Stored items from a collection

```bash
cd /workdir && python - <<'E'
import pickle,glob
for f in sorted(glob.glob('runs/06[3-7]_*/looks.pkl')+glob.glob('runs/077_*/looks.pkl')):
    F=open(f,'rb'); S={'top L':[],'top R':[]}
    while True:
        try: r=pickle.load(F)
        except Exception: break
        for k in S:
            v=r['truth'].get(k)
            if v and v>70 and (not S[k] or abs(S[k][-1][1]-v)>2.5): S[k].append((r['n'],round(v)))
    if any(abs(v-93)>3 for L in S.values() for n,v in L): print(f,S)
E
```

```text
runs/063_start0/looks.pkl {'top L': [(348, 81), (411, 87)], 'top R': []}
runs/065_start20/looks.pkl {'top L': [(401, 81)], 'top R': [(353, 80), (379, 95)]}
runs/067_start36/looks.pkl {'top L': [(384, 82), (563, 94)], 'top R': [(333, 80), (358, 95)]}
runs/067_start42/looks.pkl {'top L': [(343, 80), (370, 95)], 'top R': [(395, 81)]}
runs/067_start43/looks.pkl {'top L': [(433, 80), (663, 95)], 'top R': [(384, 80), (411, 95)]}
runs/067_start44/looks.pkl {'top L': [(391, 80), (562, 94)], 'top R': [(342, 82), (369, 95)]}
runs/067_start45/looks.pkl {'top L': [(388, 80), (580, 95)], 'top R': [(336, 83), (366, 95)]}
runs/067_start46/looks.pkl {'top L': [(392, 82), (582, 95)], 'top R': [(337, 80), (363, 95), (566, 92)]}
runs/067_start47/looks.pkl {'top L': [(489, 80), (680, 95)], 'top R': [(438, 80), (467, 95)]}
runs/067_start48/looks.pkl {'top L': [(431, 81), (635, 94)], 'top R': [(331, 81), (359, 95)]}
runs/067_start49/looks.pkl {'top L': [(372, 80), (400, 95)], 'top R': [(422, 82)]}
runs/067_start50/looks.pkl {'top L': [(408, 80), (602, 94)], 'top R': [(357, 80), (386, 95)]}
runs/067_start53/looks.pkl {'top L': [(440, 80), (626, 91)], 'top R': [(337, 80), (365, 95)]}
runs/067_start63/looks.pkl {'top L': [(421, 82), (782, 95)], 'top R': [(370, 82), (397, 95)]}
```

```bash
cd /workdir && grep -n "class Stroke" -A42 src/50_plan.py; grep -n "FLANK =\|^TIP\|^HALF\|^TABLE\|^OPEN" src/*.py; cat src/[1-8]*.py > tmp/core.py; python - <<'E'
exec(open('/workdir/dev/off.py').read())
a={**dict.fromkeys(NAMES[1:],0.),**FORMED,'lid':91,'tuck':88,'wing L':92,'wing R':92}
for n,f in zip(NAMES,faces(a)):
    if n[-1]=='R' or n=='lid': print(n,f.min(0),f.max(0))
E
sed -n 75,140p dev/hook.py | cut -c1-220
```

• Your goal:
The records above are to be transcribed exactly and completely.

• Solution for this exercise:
```bash
cd /workdir && python - <<'E'
import pickle,glob
for f in sorted(glob.glob('runs/06[3-7]_*/looks.pkl')+glob.glob('runs/077_*/looks.pkl')):
    F=open(f,'rb'); S={'top L':[],'top R':[]}
    while True:
        try: r=pickle.load(F)
        except Exception: break
        for k in S:
            v=r['truth'].get(k)
            if v and v>70 and (not S[k] or abs(S[k][-1][1]-v)>2.5): S[k].append((r['n'],round(v)))
    if any(abs(v-93)>3 for L in S.values() for n,v in L): print(f,S)
E
```

```text
runs/063_start0/looks.pkl {'top L': [(348, 81), (411, 87)], 'top R': []}
runs/065_start20/looks.pkl {'top L': [(401, 81)], 'top R': [(353, 80), (379, 95)]}
runs/067_start36/looks.pkl {'top L': [(384, 82), (563, 94)], 'top R': [(333, 80), (358, 95)]}
runs/067_start42/looks.pkl {'top L': [(343, 80), (370, 95)], 'top R': [(395, 81)]}
runs/067_start43/looks.pkl {'top L': [(433, 80), (663, 95)], 'top R': [(384, 80), (411, 95)]}
runs/067_start44/looks.pkl {'top L': [(391, 80), (562, 94)], 'top R': [(342, 82), (369, 95)]}
runs/067_start45/looks.pkl {'top L': [(388, 80), (580, 95)], 'top R': [(336, 83), (366, 95)]}
runs/067_start46/looks.pkl {'top L': [(392, 82), (582, 95)], 'top R': [(337, 80), (363, 95), (566, 92)]}
runs/067_start47/looks.pkl {'top L': [(489, 80), (680, 95)], 'top R': [(438, 80), (467, 95)]}
runs/067_start48/looks.pkl {'top L': [(431, 81), (635, 94)], 'top R': [(331, 81), (359, 95)]}
runs/067_start49/looks.pkl {'top L': [(372, 80), (400, 95)], 'top R': [(422, 82)]}
runs/067_start50/looks.pkl {'top L': [(408, 80), (602, 94)], 'top R': [(357, 80), (386, 95)]}
runs/067_start53/looks.pkl {'top L': [(440, 80), (626, 91)], 'top R': [(337, 80), (365, 95)]}
runs/067_start63/looks.pkl {'top L': [(421, 82), (782, 95)], 'top R': [(370, 82), (397, 95)]}
```

```bash
cd /workdir && grep -n "class Stroke" -A42 src/50_plan.py; grep -n "FLANK =\|^TIP\|^HALF\|^TABLE\|^OPEN" src/*.py; cat src/[1-8]*.py > tmp/core.py; python - <<'E'
exec(open('/workdir/dev/off.py').read())
a={**dict.fromkeys(NAMES[1:],0.),**FORMED,'lid':91,'tuck':88,'wing L':92,'wing R':92}
for n,f in zip(NAMES,faces(a)):
    if n[-1]=='R' or n=='lid': print(n,f.min(0),f.max(0))
E
sed -n 75,140p dev/hook.py | cut -c1-220
```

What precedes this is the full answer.